Prior needed time to think, to work out how he was going to approach Spragge. He went into the kitchen where he kept the whisky. The trouble was he detested
Spragge to the point where the necessary manipulation became distasteful. You didn’t
manipulate
people like Spragge. You squashed them.

He poured a jug of water and, in the sudden silence after he’d turned off the tap, heard a movement, furtive, it seemed to him, in the next room. Rapidly, he crossed to the door.

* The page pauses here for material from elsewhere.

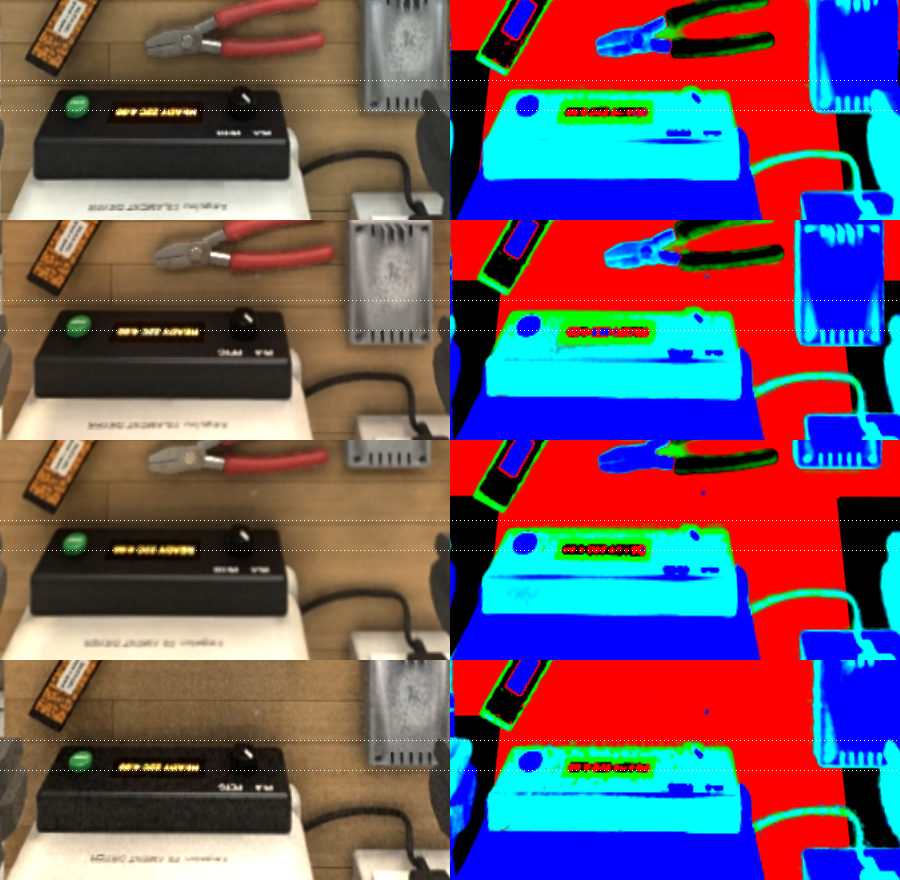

Spragge was removing Sarah’s letter from underneath the ornament on the mantelpiece. No, not removing it.
Putting it back
.

‘Have you read that?’ Prior burst into the room. He was remembering how explicit Sarah’s references to their love-making had been. ‘Have you read it?’

Spragge swallowed hard. ‘It’s the job.’

‘You shouldn’t’ve done that.’

‘Aw, for God’s sake,’ Spragge said. ‘Do you think she’d mind? I saw her in the Palm House, she virtually had your dick out.’

Prior grasped Spragge lightly by the forearms and butted him in the face, his head coming into satisfying, cartilage-crunching contact with Spragge’s nose. Spragge tried to pull away, then slumped forward, spouting blood, snorting, putting up an ineffectual shaking hand to stop the flow.